Geoffrey Meacham : Okay. Hi, everyone. Thanks for the question. I’ll keep it to one. So TYK2, I realize it’s early days in the launch. But what are the opportunities to improve formulary positioning this year as your market share improves? And do the many biosimilars launching this year, HUMIRA as well as across the board, have an impact on any of these PBM discussions?
Christopher Boerner : Sure. Thanks for the question, Geoff. This is Chris. I’ll take it. So first, we’re very happy with the performance Sotyktu. It’s obviously early days, but as is reflected in the remarks that David just had the reception for the product has been very, very good. The feedback that we’re getting on the profile coming from customers is good. We now have over 2,000 scripts. As of the end of November our market share for the oral market in moderate-to-severe psoriasis is roughly 35% for new products. And it’s roughly 12% if you look at the overall market, and that’s just after two full months of launch. So very happy with what we’re seeing in terms of the momentum coming out of Q4. And as it relates to whether we can accelerate the access position, I think the way we would characterize it is the base case continues to be 2024 for moving into a better access position.

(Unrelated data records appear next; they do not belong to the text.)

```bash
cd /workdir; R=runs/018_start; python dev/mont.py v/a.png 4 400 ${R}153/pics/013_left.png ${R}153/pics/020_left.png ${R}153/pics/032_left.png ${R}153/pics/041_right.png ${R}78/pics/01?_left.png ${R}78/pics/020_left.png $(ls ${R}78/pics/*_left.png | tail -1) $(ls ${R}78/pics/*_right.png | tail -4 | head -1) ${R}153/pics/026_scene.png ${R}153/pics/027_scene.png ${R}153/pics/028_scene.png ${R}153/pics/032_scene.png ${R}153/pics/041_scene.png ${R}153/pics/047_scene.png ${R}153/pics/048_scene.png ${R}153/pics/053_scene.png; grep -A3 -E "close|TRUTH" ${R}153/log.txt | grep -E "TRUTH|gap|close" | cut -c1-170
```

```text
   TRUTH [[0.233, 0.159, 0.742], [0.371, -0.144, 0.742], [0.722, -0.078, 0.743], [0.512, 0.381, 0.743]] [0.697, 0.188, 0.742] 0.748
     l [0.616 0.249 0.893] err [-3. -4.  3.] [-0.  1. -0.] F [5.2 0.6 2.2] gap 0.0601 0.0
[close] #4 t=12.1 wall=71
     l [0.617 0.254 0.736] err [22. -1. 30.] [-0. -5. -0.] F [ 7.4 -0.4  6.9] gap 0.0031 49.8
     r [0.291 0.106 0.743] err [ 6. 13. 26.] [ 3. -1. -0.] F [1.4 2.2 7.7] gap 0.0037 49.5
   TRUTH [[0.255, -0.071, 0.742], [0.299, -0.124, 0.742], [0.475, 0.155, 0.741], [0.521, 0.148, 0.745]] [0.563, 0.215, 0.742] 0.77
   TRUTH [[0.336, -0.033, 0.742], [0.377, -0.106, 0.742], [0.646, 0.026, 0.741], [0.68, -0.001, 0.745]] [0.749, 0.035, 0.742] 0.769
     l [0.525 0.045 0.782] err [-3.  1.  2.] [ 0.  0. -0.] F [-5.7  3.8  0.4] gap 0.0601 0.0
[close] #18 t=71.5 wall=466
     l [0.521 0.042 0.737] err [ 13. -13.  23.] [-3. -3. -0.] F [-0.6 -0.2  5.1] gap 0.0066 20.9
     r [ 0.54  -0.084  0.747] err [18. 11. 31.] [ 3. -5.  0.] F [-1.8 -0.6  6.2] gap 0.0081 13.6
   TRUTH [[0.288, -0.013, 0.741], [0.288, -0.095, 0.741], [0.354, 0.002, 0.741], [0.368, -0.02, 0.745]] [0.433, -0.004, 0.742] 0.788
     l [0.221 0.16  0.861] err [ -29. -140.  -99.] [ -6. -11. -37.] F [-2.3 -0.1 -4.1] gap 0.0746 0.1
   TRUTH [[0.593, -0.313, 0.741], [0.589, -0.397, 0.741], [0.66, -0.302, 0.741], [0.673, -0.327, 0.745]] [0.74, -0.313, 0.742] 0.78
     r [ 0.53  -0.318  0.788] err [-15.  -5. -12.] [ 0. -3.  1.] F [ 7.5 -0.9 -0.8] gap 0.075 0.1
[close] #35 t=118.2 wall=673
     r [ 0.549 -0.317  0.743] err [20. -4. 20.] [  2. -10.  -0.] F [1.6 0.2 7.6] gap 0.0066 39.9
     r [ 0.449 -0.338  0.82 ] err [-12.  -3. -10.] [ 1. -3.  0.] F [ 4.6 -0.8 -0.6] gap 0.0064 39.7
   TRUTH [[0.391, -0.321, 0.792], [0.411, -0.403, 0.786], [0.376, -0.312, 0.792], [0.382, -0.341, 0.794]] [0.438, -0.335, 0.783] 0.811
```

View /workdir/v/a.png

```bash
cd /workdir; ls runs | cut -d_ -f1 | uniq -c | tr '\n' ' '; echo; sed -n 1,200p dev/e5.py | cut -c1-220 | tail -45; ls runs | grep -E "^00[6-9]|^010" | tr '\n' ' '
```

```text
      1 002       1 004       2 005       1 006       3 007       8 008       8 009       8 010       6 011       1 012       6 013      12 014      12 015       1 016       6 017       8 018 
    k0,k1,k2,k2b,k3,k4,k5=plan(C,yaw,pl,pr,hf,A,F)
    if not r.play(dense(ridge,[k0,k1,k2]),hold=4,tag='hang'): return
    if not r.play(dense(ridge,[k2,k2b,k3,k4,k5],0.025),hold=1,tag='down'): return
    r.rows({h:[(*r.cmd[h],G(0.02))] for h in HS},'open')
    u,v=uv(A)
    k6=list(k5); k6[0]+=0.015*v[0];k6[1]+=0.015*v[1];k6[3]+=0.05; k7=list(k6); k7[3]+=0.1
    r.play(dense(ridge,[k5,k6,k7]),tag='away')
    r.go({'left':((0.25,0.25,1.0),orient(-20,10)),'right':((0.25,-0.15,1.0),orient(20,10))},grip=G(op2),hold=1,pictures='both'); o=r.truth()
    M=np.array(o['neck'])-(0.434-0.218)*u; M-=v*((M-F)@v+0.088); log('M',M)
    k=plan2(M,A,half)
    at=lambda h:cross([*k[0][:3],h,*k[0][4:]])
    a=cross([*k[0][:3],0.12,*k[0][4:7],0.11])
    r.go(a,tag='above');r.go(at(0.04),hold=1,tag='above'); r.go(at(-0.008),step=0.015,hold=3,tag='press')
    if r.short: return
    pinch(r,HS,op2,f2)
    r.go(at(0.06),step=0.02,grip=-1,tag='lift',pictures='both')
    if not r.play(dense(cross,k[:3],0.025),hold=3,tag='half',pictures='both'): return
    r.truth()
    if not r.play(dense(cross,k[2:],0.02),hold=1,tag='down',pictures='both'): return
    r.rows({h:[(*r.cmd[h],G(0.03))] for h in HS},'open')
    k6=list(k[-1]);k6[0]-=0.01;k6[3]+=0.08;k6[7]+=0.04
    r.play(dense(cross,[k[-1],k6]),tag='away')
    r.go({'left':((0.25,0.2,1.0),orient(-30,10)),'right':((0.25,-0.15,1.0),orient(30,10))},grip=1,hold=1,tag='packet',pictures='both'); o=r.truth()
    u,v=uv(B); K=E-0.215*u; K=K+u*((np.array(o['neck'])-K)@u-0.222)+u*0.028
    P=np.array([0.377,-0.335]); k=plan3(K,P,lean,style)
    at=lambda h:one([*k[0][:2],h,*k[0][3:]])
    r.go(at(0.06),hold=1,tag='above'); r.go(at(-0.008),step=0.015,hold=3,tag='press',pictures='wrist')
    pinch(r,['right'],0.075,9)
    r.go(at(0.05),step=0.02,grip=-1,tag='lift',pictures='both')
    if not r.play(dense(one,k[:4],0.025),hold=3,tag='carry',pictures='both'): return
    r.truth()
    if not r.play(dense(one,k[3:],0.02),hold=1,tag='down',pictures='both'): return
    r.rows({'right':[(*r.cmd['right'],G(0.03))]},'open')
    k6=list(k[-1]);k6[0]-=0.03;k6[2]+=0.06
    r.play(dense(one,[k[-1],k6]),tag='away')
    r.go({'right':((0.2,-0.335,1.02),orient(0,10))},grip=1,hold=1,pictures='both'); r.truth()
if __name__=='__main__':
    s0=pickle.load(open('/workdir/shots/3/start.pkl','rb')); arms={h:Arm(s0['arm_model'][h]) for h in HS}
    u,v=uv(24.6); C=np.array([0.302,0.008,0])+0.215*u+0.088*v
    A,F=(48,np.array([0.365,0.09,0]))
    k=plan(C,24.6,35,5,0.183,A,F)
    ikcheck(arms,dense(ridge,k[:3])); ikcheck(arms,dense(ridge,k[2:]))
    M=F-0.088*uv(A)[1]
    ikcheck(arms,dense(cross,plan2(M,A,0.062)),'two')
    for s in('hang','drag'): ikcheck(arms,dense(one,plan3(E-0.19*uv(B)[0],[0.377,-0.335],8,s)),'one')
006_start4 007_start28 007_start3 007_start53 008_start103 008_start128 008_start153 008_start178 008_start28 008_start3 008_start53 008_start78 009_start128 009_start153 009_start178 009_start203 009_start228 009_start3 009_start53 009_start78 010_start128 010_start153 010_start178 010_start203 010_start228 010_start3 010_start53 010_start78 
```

That said, we’re doing everything we can to possibly accelerate that. We’re obviously having good discussions with payers. And the strategy that we have for potentially accelerating that remains unchanged, which is continue to drive demand as quickly as possible for this product. And the good news is we have the profile, and we’re seeing the feedback from customers that we think will enable us to do that. As for the impact of biosimilars, obviously, this is a dynamic environment. You’ve seen a number of movements just in the last few weeks. What I would say is that our approach to gaining access really doesn’t evolve based on what we know about biosimilars. We think 2023 is going to be a transition year for biosimilars. Clearly, the strategies of companies and PBMs will continue to evolve.
So it’s something we’ll stay on top of. But as we said right now, certainly, the strategy that we have for Sotyktu doesn’t change.
Operator: The next question is from the line of Chris Shibutani with Goldman Sachs.
Chris Shibutani : With Camzyos, that progress of rolling that out, you have previously talked about the different mix of centers of excellence, and you gave us a patient number. Can you give us a sense for what the relative distribution is of those larger centers versus perhaps maybe smaller practices? Are you seeing momentum with the setup of certifications and essentially the patient flow that you are hoping for at the pace so far?
Christopher Boerner : Sure. Thanks for the question, Chris. We’re seeing a nice acceleration of both patient and physician dynamics for Camzyos. As I think David mentioned, we now have over 1,800 patients who have been prescribed. Importantly, we’re seeing good and increasing conversion of those scripts to commercial drug. You may recall that in the third quarter, we talked about 30% of scripts that converted over to commercial drug. In Q4, that was 50%. So we’re gaining momentum there. And the feedback that we’re getting from the centers of excellence continues to be very strong. And so we’ve seen a nice pickup. And what I would say is that, that pickup has accelerated over the course of the fourth quarter. Recall that we are targeting approximately 500 accounts nationally.